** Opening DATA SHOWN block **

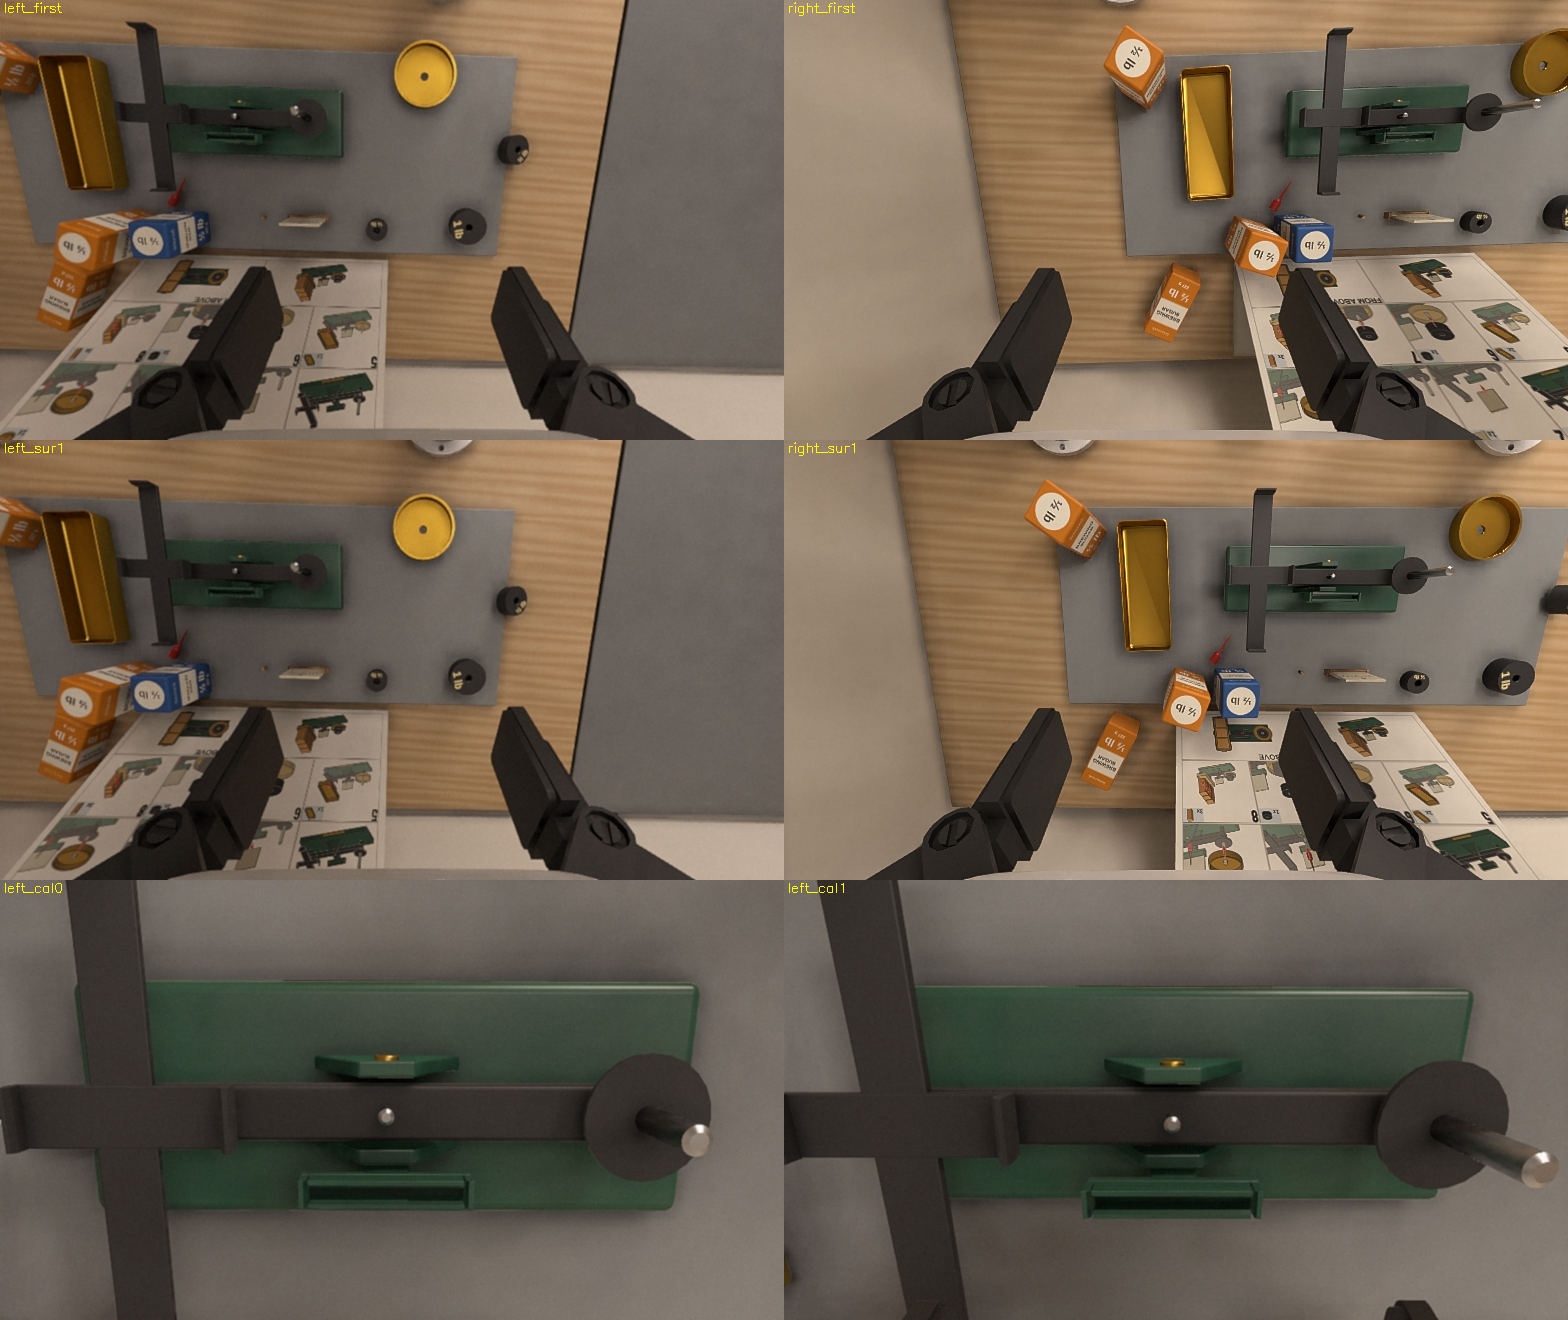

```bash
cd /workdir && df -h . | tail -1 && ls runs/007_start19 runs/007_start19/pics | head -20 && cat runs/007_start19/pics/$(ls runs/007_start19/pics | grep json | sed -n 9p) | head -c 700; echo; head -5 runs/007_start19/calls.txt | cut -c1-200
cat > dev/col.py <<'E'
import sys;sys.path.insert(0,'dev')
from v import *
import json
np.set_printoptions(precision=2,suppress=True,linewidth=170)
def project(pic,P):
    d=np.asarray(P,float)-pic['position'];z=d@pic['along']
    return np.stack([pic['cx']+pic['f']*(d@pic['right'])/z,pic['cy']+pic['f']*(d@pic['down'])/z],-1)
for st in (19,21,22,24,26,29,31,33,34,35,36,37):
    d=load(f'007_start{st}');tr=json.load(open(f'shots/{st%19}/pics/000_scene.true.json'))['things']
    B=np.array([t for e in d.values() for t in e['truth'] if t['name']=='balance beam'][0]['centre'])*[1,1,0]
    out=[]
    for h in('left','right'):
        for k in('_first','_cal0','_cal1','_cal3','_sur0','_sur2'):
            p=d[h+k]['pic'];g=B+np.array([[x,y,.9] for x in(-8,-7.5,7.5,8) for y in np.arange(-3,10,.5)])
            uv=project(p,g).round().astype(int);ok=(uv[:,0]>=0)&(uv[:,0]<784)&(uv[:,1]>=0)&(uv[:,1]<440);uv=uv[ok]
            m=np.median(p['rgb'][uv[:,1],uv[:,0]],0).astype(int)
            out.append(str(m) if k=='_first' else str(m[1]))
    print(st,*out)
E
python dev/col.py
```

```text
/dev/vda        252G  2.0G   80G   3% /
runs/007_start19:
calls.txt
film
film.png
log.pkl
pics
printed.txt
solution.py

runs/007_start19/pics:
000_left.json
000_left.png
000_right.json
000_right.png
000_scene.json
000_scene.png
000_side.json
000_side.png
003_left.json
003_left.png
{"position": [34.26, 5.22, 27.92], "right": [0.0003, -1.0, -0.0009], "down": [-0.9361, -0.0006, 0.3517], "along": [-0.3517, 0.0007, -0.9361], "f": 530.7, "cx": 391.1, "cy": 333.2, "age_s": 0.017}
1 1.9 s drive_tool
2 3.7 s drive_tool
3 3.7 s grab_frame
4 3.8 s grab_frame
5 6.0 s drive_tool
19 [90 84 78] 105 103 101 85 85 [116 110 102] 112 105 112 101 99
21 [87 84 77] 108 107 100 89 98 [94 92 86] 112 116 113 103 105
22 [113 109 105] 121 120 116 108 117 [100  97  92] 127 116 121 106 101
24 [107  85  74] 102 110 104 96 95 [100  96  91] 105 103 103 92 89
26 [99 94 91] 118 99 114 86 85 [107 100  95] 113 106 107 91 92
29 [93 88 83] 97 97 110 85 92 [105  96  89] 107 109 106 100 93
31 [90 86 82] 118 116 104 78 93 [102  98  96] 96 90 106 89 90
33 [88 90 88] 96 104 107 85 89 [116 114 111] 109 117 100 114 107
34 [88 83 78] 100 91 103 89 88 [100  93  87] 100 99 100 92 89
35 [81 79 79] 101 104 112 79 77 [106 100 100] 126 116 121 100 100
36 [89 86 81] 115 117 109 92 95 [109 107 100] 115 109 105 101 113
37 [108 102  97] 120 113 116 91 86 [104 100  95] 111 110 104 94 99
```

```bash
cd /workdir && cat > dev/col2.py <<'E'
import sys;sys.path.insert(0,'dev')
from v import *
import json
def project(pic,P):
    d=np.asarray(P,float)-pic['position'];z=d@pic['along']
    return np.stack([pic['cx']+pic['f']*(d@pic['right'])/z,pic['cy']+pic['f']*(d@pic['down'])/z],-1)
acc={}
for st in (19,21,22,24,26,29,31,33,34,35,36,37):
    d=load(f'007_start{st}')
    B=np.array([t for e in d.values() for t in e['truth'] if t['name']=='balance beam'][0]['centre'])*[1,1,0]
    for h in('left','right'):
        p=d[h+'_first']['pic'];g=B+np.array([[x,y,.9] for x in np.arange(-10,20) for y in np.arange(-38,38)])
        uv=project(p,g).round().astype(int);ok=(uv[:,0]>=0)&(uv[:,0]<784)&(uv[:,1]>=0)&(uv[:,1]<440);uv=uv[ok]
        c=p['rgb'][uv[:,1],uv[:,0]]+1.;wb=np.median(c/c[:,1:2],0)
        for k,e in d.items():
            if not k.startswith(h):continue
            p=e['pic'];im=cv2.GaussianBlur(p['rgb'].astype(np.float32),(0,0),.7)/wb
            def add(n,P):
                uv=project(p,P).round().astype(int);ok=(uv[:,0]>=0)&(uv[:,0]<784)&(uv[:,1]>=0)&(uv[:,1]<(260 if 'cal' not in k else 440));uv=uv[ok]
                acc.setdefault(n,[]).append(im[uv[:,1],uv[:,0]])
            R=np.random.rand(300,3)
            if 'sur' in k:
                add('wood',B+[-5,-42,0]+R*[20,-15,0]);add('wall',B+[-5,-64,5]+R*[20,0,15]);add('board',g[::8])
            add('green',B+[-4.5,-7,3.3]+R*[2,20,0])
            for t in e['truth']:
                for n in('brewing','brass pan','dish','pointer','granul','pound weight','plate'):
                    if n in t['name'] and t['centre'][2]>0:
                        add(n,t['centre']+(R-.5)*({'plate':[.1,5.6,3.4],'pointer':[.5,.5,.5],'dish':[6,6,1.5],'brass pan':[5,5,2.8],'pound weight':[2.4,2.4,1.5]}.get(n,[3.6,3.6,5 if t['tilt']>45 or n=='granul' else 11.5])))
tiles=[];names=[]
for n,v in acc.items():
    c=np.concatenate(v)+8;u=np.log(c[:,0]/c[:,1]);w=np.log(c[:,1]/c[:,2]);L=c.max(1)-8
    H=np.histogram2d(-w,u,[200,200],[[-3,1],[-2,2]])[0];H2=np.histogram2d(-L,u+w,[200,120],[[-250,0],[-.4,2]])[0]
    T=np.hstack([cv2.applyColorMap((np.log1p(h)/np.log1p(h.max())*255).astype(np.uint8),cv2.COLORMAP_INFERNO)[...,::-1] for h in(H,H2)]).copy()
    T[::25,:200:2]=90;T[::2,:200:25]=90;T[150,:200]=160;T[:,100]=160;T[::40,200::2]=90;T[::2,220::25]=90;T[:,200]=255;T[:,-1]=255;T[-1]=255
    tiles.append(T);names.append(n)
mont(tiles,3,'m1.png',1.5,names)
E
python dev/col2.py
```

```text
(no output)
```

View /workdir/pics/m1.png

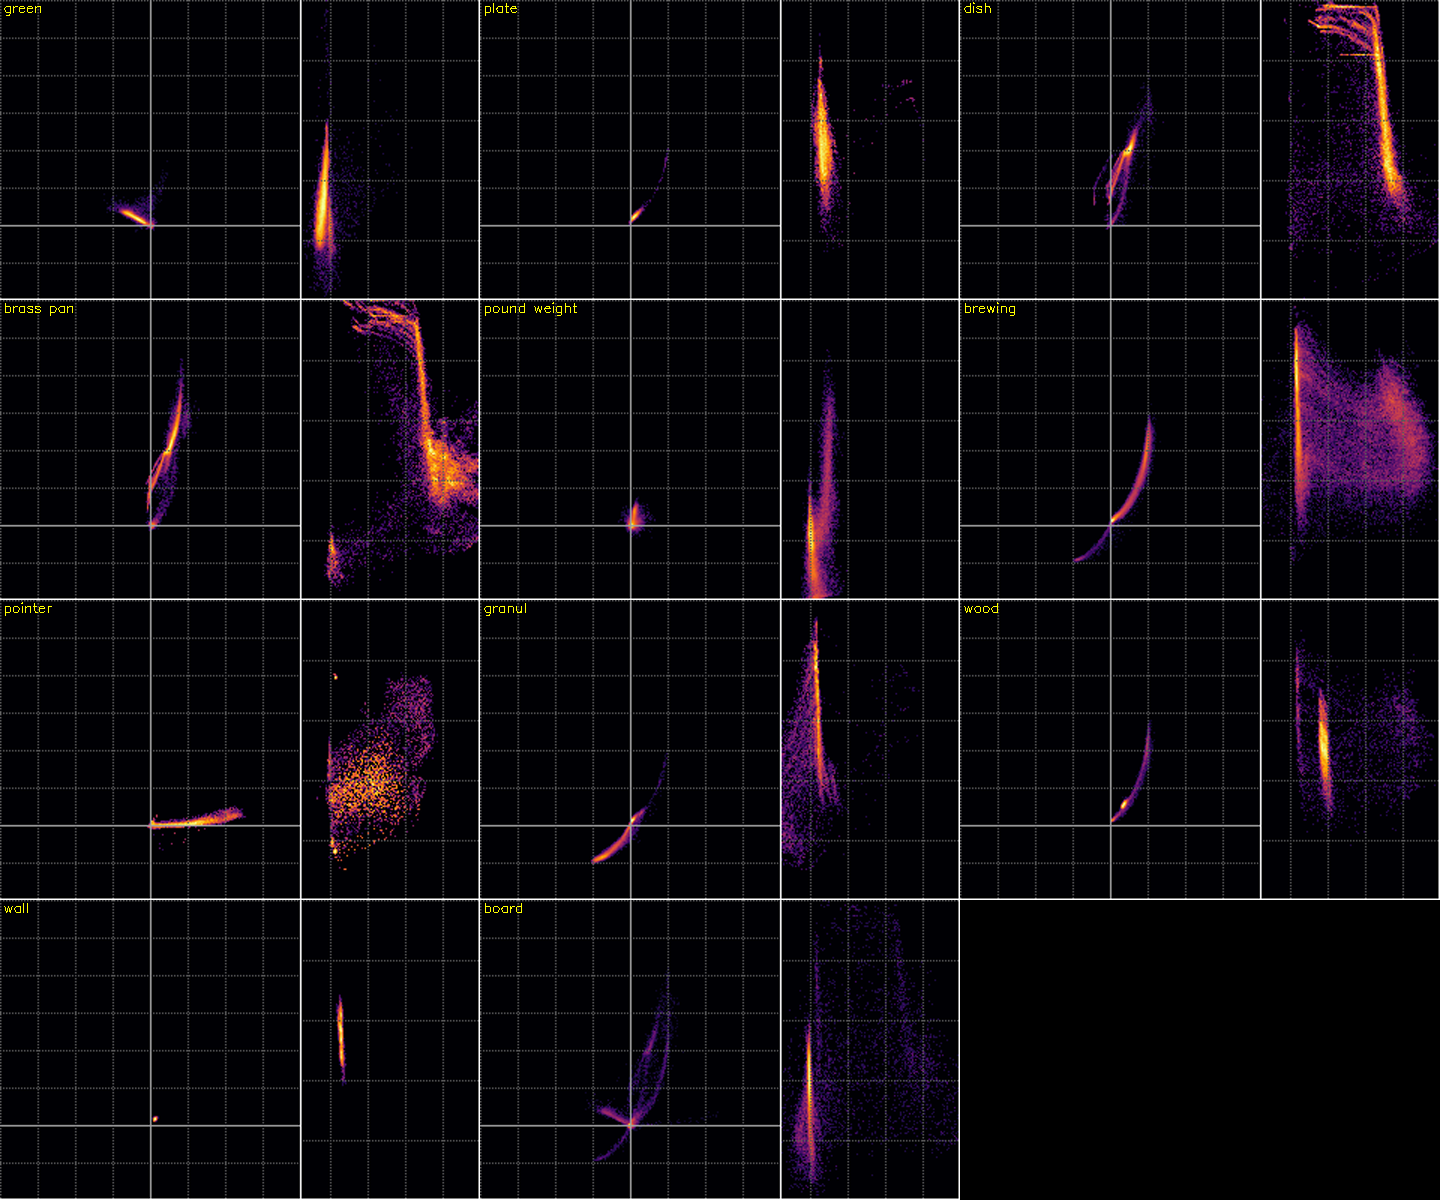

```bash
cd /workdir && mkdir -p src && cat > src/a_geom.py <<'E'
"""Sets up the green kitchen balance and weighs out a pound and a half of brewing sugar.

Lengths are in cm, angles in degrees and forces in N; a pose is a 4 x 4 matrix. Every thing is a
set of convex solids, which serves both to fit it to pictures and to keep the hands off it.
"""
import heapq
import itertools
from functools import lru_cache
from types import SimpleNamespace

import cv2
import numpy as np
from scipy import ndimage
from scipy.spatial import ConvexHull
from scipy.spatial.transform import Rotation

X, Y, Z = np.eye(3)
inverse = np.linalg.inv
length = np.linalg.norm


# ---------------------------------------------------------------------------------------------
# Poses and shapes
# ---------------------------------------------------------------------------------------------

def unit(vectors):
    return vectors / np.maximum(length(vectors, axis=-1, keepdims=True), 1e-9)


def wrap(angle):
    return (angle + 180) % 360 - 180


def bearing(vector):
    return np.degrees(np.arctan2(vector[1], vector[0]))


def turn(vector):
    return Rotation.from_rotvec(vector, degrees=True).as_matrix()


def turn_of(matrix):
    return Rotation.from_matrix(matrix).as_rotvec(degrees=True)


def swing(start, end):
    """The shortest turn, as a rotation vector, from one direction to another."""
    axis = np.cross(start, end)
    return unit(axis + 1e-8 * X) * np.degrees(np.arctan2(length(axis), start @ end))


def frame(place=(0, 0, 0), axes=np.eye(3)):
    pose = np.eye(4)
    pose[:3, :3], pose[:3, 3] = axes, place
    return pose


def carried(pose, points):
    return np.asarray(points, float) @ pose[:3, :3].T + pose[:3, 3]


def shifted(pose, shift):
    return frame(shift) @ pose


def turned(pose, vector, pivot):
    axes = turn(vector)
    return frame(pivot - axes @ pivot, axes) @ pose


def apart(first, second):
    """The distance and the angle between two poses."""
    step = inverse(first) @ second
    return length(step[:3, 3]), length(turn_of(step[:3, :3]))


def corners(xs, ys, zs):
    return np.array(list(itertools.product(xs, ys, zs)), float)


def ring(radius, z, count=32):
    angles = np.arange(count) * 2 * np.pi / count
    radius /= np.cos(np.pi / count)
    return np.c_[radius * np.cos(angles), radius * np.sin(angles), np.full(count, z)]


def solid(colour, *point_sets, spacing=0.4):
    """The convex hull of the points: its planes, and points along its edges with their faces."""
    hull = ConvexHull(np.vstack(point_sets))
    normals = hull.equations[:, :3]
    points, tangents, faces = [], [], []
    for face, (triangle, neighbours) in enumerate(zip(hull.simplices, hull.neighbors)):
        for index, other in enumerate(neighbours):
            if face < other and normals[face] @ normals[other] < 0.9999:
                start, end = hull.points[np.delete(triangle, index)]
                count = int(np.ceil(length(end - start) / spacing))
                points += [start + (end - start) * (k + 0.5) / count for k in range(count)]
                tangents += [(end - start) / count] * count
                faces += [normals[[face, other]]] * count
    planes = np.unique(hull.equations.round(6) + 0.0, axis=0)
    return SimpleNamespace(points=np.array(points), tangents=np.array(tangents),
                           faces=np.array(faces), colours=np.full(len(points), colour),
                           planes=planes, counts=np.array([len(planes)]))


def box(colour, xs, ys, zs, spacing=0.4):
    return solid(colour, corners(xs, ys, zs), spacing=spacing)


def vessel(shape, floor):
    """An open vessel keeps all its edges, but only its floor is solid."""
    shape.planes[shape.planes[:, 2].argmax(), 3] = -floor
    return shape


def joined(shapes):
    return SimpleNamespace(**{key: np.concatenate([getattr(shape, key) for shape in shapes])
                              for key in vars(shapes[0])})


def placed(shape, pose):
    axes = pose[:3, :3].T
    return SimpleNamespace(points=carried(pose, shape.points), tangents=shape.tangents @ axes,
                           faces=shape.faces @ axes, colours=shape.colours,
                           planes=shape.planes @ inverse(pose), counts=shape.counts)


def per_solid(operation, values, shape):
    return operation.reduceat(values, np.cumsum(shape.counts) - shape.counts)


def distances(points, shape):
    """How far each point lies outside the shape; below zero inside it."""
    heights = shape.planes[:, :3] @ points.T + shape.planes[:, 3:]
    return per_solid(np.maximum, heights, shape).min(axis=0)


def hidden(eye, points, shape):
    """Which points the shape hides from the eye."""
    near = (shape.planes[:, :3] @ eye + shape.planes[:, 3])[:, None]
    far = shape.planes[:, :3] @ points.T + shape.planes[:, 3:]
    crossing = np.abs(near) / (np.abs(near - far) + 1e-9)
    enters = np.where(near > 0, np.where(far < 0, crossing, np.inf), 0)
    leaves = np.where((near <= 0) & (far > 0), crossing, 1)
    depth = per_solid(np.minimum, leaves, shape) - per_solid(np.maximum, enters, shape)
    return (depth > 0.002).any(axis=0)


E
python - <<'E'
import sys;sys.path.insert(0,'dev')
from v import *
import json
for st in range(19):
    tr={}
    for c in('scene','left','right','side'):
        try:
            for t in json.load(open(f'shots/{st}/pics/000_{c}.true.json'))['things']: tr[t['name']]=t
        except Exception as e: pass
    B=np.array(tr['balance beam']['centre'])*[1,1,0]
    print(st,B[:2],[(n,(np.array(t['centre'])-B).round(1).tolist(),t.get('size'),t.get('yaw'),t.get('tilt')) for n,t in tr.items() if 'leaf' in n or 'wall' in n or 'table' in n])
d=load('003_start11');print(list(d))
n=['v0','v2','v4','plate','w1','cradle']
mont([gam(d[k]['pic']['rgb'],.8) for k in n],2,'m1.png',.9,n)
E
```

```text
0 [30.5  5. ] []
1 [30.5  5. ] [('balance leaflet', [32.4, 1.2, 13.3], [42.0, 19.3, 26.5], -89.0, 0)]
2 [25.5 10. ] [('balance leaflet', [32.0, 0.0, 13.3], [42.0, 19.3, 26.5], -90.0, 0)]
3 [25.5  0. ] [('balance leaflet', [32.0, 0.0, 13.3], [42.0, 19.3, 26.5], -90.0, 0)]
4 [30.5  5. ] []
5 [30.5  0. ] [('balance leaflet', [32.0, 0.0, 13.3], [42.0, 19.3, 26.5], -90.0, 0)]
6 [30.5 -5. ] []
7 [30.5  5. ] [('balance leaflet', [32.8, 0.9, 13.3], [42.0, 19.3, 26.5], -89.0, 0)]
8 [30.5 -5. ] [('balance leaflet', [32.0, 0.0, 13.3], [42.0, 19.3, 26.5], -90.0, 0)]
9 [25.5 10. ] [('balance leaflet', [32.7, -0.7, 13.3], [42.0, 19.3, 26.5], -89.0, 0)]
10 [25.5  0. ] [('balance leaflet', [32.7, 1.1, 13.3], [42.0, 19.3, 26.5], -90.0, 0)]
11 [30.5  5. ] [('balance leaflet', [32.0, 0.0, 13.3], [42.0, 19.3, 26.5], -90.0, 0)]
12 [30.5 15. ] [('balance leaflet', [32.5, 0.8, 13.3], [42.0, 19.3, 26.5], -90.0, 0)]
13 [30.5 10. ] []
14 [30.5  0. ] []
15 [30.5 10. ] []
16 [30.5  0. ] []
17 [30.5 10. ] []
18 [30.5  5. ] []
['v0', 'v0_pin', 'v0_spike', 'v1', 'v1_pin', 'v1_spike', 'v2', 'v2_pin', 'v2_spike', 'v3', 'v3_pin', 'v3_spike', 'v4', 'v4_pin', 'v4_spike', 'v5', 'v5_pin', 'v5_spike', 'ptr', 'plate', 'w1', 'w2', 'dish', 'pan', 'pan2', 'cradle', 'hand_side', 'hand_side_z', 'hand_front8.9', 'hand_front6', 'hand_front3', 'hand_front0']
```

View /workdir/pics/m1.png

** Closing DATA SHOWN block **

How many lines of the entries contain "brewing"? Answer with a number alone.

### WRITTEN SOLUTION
2